By informal interdisciplinarity, I mean the application of methods and knowledge from one field to another. I think this approach is much more common—certainly it is in our program—and it’s the approach that I take in my work. To my mind, it means immersing oneself in a discourse or disciplinary approach and finding ways to apply the tools of that discourse meaningfully in one’s primary field. I think about the work of the recently deceased Eduardo Galeano. Trained as a journalist, he used his archival skills to write a radical history of the Americas from South American and indigenous perspectives: The Memory of Fire Trilogy. Or of Noam Chomsky: trained as a linguist, he brings his theories of genetically encoded linguistic structure to his humanist activism. And I think about scholars like bell hooks and Cornel West, who’ve drawn from specific fields, like literature and theology, and advanced their voices by drawing from pedagogical, philosophical, and aesthetic studies. As they reflect upon their careers and friendship, it’s clear that they seem themselves as situated in a dialogue between ways of knowing the world.

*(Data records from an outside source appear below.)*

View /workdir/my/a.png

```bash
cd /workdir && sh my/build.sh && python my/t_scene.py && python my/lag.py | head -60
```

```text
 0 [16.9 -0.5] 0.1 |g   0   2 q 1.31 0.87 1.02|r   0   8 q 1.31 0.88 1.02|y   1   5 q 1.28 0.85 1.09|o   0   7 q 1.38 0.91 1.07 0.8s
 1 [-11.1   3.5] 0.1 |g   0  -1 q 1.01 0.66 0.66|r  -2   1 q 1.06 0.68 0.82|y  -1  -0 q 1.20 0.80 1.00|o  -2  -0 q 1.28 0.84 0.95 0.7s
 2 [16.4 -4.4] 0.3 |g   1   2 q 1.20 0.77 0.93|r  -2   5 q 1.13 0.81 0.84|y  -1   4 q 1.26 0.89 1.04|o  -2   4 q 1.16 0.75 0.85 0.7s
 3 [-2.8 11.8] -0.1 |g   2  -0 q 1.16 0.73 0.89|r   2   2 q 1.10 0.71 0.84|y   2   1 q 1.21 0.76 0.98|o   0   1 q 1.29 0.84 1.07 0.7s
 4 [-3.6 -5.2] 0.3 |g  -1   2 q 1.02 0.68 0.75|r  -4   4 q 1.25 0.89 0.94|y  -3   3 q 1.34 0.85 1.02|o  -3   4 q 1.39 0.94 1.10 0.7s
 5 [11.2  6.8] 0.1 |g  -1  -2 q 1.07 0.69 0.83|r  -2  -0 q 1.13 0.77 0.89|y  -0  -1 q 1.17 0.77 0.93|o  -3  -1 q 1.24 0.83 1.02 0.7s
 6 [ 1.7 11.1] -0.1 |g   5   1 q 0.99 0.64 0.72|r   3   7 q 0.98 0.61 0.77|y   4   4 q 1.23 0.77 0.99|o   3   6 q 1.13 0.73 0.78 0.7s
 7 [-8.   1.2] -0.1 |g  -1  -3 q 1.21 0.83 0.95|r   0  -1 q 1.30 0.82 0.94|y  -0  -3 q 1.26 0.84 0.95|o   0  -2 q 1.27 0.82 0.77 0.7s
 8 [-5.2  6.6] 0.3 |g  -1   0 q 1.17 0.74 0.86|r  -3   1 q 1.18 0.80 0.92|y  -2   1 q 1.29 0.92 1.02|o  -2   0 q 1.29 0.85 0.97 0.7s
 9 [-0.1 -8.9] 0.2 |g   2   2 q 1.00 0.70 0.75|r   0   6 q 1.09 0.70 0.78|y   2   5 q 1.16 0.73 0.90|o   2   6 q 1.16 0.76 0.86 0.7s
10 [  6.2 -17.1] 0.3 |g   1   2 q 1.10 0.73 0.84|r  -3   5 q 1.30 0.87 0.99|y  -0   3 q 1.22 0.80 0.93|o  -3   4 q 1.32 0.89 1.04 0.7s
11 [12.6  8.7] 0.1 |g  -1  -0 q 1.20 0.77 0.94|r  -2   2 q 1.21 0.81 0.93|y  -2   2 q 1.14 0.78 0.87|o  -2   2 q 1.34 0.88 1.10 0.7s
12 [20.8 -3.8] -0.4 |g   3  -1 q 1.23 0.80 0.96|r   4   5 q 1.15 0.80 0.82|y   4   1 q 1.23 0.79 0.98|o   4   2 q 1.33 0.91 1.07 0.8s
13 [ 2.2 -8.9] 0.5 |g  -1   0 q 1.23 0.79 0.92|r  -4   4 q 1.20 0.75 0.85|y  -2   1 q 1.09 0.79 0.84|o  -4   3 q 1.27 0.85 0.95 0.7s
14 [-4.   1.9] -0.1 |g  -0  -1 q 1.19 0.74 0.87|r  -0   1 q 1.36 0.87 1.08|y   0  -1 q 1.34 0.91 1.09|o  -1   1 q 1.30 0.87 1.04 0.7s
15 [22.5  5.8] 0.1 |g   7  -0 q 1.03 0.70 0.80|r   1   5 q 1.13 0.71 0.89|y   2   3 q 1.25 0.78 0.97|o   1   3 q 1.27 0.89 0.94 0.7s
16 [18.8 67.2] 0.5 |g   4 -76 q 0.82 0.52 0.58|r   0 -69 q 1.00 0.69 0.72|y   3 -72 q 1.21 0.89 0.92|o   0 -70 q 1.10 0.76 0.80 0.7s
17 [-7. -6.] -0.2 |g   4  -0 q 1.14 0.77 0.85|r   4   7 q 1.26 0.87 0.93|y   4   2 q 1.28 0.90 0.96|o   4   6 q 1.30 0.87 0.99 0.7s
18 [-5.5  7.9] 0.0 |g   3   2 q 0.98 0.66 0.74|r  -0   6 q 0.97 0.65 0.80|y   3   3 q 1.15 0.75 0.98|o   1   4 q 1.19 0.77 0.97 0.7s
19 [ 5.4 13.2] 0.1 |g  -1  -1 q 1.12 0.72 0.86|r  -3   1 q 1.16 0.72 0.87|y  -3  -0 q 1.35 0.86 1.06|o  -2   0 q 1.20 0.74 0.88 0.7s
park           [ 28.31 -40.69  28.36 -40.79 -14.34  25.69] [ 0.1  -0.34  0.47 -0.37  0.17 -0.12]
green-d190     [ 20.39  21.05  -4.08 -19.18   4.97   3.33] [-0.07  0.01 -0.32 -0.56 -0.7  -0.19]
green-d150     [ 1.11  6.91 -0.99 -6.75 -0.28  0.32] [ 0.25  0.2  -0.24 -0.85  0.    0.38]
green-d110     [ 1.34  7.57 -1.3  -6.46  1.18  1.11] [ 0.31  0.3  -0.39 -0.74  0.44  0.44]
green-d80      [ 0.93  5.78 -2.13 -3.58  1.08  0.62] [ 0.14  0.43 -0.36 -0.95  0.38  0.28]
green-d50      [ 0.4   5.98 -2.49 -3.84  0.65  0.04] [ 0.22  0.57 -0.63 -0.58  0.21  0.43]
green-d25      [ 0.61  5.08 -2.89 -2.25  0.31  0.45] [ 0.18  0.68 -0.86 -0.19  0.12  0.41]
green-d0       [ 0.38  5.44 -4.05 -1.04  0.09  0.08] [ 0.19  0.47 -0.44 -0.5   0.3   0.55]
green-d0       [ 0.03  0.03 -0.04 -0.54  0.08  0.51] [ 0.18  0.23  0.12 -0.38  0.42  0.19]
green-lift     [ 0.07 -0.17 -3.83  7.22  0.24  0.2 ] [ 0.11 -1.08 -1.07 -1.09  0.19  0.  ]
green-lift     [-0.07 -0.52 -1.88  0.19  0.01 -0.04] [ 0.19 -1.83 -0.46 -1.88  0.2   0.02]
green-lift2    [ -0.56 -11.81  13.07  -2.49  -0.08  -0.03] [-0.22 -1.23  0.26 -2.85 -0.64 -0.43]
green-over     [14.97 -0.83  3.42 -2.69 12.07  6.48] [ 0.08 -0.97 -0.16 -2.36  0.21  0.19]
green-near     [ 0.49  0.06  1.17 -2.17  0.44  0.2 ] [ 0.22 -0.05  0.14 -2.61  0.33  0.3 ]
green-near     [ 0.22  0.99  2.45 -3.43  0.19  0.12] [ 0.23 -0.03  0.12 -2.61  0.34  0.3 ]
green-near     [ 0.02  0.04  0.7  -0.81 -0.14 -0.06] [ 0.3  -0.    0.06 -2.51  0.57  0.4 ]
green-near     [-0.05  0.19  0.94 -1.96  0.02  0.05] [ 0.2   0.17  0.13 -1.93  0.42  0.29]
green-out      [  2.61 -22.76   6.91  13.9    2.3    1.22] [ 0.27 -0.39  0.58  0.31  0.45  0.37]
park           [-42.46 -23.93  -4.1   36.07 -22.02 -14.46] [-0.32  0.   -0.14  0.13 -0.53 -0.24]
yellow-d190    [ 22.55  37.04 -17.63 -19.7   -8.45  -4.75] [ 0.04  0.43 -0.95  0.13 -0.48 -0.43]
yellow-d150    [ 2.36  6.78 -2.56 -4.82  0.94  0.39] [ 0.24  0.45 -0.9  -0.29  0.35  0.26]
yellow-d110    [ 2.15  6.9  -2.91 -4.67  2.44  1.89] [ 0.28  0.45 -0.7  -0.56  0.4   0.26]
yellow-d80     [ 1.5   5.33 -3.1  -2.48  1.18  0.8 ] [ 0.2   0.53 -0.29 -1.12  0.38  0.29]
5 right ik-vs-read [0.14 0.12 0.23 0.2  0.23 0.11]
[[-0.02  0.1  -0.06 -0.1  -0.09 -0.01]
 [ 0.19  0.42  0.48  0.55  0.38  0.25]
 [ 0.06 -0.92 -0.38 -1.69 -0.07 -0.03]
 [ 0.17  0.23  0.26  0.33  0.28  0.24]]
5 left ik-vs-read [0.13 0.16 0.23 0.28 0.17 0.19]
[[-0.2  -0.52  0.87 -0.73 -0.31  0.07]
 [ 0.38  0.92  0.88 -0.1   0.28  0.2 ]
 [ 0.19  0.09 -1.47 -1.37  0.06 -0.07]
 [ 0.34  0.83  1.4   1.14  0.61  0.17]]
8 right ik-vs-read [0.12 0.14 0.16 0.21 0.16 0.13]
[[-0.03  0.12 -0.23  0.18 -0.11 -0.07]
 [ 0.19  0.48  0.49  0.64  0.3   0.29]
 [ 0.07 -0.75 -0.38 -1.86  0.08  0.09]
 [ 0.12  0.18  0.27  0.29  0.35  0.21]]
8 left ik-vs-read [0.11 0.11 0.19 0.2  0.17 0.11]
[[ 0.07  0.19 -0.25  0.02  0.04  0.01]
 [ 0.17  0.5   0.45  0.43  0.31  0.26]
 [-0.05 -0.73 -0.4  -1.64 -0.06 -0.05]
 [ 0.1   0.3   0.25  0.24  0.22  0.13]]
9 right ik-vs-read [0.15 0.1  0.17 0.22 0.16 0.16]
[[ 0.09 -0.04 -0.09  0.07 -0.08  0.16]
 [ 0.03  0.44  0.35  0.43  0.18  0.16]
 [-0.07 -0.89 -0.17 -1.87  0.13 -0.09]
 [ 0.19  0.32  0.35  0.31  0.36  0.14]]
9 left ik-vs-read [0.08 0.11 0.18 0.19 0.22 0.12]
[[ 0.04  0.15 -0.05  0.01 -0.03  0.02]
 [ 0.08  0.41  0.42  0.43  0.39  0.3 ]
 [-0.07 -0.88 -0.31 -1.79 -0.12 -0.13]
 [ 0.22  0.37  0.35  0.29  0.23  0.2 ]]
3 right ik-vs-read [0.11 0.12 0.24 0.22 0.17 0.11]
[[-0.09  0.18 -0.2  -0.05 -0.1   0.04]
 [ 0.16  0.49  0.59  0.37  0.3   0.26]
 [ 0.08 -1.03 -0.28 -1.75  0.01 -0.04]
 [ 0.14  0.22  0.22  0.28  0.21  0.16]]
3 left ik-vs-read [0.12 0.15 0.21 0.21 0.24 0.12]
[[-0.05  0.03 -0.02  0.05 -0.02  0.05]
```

I should note that I don’t mean to draw too sharp a line between form and informal interdisciplinarity—or imply that these are technical terms. Nor do I mean to define the artists and intellectuals I’ve named in tight categories. Rather, I’m trying to create spaces through which you might think about your work in interdisciplinary terms. Furthermore, even though we’re all engaged in an interdisciplinary program, I don’t have any axe to grind against disciplinary approaches. In my view, interdisciplinarity doesn’t have greater virtue than disciplinary study, but rather signifies an additional means of inquiry. And finally, in regard to caveats, our program doesn’t require you to be interdisciplinary artists in order to graduate; rather we require that you understand how interdisciplinary practice and thinking operate in the world and that you’re aware of how they might animate your practice.

In relation to my own practice, sometimes people tell me that I’m an interdisciplinary artist because I’m both a visual artist and writer. I think this is rubbish, and doubt that rigorous interdisciplinary practice can emerge between the arts. They’re just too similar as disciplinary forms. Indeed, I tend to consider myself an interdisciplinary thinker rather than an interdisciplinary artist. And in my perspective this becomes most evident when I cross spheres of working than in any specific work or artwork.

For example, interdisciplinary thinking allows me to be an active intellectual, a public intellectual, a thinker who is able to move between discourses as they make themselves evident to me. I’m not a doctor, but I can engage in thinking with doctors because I know how to ask questions within a disciplinary discourse. Similarly, I’m not an urban planner, but I understand how systems work and can apply my systems knowledge to their systems theory. And when I choose to act in a non-art field—like I did when I directed a public service program for seventeen years—I bring the methodology of the arts to my work. Specifically, as an artist, I’m trained to solve problems in non-linear and compositional ways. I bring this to my teaching and my activism, by following the path that emerges rather than trying to predict the most efficient avenue. And furthermore, when these dynamics are turned around, my commitment to populist models of learning—like Progressive Education—and my belief that artists must ethically engage the world inform the way that I make artworks.

Each of you will have to claim your relationship to interdisciplinarity before you graduate. I hope that this can be an engaging and exciting process, and not one that’s freighted with unnecessary expectation. Spending some time thinking about these questions and exploring the concept with others can help you understand the many possibilities open to you. I urge you to resist the impulse to close down your exploration too early or dismiss too quickly ideas that might feel disorienting. Indeed interdisciplinarity should disorient us from familiar thinking, so that we can be open to the possibility of discovery.